Ce que je viens de dire me choque moi-même, c'était horrible et un mensonge. La vérité c'est que je m'accroche de plus en plus à lui je le sens, chaque fois où on rigole ensemble, chaque moment où on se parle comme deux amis me font l'apprécier un peu plus. Et depuis hier soir je ne le hais plus du tout, j'arrive à le comprendre, lui et ses réactions. Je ne suis pas son amie.

Je pense que d'avoir passé ces dernières quarante huit heures ensemble nous a rapprochés et largement permis de commencer à se connaître. Ce n'est pas juste que l'on passe du temps tous les deux depuis deux jours. C'est que chaque minute qui passe nous la passons ensemble.
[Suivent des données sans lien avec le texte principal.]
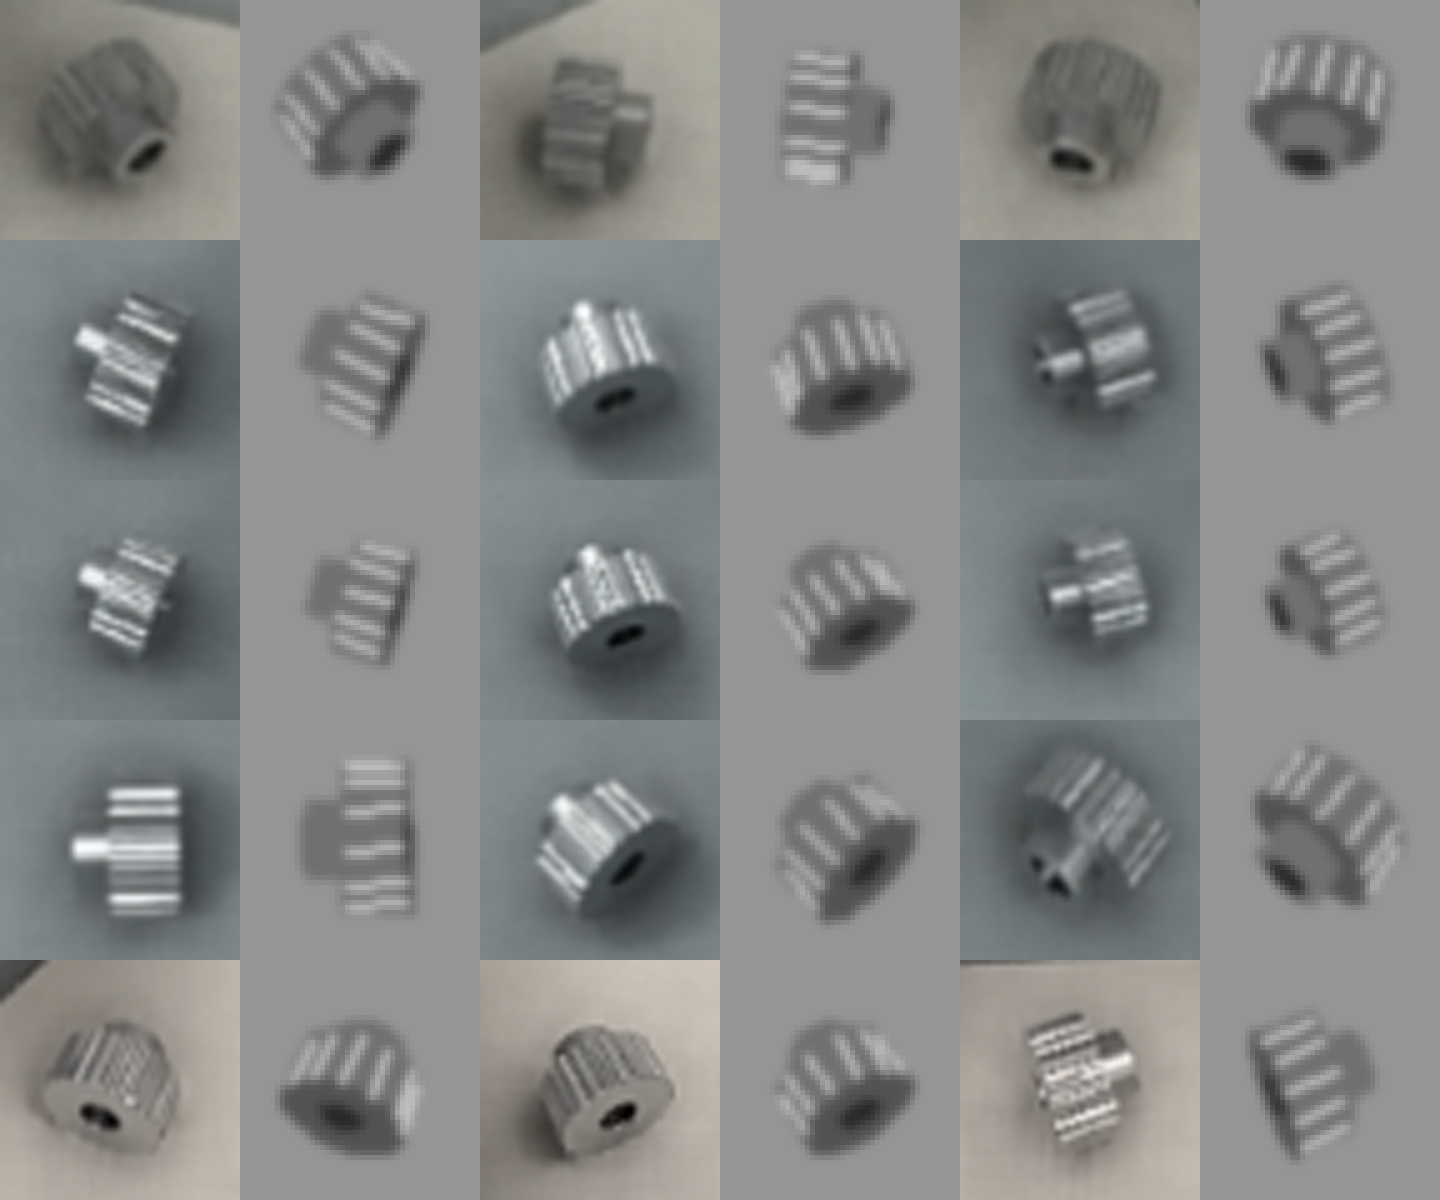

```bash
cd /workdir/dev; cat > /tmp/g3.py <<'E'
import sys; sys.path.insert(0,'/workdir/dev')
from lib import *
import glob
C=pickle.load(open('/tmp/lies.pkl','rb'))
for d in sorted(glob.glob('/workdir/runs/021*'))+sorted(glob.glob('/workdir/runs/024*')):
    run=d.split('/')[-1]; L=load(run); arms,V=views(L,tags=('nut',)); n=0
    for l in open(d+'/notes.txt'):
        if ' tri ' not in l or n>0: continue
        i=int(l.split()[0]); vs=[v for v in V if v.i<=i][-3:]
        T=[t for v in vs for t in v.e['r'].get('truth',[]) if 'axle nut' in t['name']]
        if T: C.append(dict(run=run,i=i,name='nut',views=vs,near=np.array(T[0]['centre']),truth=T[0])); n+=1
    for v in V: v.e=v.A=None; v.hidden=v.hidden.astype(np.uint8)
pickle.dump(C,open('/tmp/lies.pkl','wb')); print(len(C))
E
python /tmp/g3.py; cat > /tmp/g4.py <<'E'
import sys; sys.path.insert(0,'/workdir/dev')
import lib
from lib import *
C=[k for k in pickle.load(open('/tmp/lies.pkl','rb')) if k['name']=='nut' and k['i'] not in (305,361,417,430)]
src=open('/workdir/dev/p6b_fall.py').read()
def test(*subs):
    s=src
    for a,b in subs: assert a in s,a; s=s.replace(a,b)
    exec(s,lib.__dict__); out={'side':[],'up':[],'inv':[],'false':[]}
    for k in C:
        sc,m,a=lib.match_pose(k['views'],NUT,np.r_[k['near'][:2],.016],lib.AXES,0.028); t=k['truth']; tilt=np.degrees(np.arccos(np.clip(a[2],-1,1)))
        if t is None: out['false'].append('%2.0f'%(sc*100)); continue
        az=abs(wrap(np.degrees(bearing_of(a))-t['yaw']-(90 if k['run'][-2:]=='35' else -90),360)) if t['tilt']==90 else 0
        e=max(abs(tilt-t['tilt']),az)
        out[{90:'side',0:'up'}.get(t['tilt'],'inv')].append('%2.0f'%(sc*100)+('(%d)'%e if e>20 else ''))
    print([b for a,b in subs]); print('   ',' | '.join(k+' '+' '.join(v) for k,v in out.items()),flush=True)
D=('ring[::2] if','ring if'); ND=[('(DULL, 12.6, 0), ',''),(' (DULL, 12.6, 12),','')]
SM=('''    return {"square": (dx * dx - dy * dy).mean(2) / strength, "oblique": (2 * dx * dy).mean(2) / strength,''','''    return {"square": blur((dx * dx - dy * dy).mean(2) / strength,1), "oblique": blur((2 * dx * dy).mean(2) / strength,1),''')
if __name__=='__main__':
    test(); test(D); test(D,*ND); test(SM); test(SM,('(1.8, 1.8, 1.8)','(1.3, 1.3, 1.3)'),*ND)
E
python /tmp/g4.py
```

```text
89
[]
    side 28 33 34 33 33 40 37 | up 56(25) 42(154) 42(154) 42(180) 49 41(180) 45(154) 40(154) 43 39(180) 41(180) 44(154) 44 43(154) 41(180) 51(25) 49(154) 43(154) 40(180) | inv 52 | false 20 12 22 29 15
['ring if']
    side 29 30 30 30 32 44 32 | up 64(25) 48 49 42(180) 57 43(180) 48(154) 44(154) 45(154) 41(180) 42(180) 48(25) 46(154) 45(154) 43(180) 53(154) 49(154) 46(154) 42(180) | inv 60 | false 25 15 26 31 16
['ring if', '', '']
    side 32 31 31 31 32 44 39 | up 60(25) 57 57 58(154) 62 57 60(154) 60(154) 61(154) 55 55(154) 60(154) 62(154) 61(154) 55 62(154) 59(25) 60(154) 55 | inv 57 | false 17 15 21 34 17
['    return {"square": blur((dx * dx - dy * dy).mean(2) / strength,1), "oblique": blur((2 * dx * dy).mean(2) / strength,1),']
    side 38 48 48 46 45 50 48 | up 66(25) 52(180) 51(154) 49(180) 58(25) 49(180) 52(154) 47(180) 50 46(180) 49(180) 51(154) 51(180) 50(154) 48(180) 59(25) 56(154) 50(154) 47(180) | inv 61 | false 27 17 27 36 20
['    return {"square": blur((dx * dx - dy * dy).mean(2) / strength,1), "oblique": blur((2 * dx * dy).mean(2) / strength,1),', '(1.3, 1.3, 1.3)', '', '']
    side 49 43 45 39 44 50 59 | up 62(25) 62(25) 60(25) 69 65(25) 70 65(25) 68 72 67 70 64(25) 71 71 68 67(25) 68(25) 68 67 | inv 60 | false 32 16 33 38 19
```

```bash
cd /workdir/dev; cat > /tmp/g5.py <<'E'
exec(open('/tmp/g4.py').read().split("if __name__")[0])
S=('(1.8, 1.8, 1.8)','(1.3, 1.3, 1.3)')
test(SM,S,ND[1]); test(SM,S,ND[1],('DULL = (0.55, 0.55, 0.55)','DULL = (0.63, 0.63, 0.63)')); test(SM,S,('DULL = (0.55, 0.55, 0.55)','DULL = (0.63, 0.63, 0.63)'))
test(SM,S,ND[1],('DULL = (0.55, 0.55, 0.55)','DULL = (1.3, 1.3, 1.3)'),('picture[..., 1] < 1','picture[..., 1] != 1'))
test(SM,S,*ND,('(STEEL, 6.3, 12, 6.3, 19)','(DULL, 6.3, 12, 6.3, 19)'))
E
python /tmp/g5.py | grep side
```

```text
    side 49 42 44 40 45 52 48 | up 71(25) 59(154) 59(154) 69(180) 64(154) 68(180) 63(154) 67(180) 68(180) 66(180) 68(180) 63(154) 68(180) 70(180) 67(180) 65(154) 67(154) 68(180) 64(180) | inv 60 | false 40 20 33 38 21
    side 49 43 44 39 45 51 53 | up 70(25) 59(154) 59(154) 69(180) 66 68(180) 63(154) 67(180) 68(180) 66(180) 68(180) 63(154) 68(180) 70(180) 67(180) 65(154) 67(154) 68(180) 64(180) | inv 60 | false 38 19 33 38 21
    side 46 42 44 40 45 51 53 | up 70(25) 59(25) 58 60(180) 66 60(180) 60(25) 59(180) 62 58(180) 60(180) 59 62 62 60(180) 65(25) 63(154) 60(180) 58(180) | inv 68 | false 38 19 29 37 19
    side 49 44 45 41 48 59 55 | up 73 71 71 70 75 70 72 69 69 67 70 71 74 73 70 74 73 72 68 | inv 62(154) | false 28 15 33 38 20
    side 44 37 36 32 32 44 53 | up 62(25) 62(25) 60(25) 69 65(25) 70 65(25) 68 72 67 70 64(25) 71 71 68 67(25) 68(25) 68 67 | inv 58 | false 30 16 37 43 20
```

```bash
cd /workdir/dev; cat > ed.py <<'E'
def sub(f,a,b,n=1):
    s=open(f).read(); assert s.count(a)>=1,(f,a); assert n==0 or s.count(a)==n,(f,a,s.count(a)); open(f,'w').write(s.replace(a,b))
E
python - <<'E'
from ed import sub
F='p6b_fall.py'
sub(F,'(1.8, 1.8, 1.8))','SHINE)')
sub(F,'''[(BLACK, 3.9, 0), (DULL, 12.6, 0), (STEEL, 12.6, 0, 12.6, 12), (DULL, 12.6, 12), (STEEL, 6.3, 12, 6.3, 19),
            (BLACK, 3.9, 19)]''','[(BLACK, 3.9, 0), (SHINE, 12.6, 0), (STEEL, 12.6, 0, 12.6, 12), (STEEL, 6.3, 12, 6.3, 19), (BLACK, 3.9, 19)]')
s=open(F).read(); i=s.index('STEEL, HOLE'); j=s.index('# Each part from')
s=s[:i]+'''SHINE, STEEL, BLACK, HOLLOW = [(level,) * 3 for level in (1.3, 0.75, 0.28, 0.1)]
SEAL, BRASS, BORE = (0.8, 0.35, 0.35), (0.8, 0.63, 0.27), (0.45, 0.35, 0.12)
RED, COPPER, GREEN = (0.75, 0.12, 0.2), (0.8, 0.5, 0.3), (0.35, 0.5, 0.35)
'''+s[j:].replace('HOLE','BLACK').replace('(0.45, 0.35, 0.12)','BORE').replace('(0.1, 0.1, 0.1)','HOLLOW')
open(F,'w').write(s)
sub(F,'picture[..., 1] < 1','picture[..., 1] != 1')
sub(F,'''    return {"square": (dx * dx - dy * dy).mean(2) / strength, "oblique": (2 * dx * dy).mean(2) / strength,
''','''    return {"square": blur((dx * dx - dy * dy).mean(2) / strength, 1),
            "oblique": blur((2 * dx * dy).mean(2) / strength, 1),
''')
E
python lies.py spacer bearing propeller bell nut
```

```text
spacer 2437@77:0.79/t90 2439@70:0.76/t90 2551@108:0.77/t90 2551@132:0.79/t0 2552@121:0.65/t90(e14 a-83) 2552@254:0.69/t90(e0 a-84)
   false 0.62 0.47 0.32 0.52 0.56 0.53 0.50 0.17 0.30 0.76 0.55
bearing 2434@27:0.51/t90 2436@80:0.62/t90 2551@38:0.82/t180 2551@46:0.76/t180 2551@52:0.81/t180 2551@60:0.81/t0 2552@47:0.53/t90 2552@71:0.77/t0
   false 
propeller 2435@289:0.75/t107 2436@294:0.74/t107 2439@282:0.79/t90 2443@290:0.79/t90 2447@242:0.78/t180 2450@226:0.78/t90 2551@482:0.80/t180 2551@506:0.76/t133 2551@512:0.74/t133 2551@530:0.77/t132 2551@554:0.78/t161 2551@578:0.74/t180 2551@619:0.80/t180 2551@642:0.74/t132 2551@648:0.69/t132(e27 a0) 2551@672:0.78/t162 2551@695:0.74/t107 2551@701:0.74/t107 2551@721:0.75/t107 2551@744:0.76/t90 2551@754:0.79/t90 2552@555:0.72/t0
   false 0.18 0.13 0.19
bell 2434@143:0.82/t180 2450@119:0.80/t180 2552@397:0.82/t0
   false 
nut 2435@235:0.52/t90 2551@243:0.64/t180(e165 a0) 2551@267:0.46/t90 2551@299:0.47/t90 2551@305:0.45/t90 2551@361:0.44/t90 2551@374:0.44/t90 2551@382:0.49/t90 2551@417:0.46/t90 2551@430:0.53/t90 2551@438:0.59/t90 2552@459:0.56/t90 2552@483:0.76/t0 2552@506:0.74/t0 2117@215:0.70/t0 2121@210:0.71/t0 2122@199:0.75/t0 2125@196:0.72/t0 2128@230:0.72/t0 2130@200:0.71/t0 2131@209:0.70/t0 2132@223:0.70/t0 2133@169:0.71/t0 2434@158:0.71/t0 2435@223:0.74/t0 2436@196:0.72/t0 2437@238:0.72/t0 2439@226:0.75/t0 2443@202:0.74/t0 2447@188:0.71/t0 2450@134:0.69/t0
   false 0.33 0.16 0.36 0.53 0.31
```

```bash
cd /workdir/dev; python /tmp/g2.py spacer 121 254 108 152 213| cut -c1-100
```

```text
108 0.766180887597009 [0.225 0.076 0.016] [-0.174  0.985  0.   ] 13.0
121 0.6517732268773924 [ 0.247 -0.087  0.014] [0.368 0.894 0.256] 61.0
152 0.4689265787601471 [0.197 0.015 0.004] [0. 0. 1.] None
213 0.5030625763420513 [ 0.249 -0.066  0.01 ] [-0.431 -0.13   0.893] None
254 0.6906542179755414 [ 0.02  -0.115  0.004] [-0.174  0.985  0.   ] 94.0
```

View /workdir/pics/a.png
Alors les choses vont sûrement plus vite que quand on rencontre quelqu'un au lycée et qu'on devient amis semaines après semaines. Dans notre cas, le processus est accéléré. De plus, on se connaissait déjà plus ou moins. Et nous avons des points communs, des éléments nous unissent. Pas forcément pour le meilleur. C'est même pour le pire. Mais les conséquences sont sûrement plus fortes. Les conversations comme dans le parc tout à l'heure nous rapprochent bien plus que n'importe quel autre sujet de discussion que l'on pourrait avoir.

Alors non. Je ne peux pas dire que je le déteste, que je le hais. Car sinon je ne lui parlerais pas. Je ne le laisserai pas aborder le sujet des psy et de ma condition mentale. Je crois même que je tiens à lui plus que je ne veux me l'avouer. J'ai bien compris qu'il était ma bouée de sauvetage. Et je suis en train de me noyer. Alors je dois m'accrocher à lui et le laisser me sauver.

— Content de le savoir.

Il répond après quatre secondes de silence, j'ai espéré qu'il n'était pas concentré sur moi. Je me tourne dos à lui. Même lui ne pense pas ça de moi, j'en suis sûre. Nos conversations étaient bien trop intimes et personnelles aujourd'hui pour que l'on se déteste.